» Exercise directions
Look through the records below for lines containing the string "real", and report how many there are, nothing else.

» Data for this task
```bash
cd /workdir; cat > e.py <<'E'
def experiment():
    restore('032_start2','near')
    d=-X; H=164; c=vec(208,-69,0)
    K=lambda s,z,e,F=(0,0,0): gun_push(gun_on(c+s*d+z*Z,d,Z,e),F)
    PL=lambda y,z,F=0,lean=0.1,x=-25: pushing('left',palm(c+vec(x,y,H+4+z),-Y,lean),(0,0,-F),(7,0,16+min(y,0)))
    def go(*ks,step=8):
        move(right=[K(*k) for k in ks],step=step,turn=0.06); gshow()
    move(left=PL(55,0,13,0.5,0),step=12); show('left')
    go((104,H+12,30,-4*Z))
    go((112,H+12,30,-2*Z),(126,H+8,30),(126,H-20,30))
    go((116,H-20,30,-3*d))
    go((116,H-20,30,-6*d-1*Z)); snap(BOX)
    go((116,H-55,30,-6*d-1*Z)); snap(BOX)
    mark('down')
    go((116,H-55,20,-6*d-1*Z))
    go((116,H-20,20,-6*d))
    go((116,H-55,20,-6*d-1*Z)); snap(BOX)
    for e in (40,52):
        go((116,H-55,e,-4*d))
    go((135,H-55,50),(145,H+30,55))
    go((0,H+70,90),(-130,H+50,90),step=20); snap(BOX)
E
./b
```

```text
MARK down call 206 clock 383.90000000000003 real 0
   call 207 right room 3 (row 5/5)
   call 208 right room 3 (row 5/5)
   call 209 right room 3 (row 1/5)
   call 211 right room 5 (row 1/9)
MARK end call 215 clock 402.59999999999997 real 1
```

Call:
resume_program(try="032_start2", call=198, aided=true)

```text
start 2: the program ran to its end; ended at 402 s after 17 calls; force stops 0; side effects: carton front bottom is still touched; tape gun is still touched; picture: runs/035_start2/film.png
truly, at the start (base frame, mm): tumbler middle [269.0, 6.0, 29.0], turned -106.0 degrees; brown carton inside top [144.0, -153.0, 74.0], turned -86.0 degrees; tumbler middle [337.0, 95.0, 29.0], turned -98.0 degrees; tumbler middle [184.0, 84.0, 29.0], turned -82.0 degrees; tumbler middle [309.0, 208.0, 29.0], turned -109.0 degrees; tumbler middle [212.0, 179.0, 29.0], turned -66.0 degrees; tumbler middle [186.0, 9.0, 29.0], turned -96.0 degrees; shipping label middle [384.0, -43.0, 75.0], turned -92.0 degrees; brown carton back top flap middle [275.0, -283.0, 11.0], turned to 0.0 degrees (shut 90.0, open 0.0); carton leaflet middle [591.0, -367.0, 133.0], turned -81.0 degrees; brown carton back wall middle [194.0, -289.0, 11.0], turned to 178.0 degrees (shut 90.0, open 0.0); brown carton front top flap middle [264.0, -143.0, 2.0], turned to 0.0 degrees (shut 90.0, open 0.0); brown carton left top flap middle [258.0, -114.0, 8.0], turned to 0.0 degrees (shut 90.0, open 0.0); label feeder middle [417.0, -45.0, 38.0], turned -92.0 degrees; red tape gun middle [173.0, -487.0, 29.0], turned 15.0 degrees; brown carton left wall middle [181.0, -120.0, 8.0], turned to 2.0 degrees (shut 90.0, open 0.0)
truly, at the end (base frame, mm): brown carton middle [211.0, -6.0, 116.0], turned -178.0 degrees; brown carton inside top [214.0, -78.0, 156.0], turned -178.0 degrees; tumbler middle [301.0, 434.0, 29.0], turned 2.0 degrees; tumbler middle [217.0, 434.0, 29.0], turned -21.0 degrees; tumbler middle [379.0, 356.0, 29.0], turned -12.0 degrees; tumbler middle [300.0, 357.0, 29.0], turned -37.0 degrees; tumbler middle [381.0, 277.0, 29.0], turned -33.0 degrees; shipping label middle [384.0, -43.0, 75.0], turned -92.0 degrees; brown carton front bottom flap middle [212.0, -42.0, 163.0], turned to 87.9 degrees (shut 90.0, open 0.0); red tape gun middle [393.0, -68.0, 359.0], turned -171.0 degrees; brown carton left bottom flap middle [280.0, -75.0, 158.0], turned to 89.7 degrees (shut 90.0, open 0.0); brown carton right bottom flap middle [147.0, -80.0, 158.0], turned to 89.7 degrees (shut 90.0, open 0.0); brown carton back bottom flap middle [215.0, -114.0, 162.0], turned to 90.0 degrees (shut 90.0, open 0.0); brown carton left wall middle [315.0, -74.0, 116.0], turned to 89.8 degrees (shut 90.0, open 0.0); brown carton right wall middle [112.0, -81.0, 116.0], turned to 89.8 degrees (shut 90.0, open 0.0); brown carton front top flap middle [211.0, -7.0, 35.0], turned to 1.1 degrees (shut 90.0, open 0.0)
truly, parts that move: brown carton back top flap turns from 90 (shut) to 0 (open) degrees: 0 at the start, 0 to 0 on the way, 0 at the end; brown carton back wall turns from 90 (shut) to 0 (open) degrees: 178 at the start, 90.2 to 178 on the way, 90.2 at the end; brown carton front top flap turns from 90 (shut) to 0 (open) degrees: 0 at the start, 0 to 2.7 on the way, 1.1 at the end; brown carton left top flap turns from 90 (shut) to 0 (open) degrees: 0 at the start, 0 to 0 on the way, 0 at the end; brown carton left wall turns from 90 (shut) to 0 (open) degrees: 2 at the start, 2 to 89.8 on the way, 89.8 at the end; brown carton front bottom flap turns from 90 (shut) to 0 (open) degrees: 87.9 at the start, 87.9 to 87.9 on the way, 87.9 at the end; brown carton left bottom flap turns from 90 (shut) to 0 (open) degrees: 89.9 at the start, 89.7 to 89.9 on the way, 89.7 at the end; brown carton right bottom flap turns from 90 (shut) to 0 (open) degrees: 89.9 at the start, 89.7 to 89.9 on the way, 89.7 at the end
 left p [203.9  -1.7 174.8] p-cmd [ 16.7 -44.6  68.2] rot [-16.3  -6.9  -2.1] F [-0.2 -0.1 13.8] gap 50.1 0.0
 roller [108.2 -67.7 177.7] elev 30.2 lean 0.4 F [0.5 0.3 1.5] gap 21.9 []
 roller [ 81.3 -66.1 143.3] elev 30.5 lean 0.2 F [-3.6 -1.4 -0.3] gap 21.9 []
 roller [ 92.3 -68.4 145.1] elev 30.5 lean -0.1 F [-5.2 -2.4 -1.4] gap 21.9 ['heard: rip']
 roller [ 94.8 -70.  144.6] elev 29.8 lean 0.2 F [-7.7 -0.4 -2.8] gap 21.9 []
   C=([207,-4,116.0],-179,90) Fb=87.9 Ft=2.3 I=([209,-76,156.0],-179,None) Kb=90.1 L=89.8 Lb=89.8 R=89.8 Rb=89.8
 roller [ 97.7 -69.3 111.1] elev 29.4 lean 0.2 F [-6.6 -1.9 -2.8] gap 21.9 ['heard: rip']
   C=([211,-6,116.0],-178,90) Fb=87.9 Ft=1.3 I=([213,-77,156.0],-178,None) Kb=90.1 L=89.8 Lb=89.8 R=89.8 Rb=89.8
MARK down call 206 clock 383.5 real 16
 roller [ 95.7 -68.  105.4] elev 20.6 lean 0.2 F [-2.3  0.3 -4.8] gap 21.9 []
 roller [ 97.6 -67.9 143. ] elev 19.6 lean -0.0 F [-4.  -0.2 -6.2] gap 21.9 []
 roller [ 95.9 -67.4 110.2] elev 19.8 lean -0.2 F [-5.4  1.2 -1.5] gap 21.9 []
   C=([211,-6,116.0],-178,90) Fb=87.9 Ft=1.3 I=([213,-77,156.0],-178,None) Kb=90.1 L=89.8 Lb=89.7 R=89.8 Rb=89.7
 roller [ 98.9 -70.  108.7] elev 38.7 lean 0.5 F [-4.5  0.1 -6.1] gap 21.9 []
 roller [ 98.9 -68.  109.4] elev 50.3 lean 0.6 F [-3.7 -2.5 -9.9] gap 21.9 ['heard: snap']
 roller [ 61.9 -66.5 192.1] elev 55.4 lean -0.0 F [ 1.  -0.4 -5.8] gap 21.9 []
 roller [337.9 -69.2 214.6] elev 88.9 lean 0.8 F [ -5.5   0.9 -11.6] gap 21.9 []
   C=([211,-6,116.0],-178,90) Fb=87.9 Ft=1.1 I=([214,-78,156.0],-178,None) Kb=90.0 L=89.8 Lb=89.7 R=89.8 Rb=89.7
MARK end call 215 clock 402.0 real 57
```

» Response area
4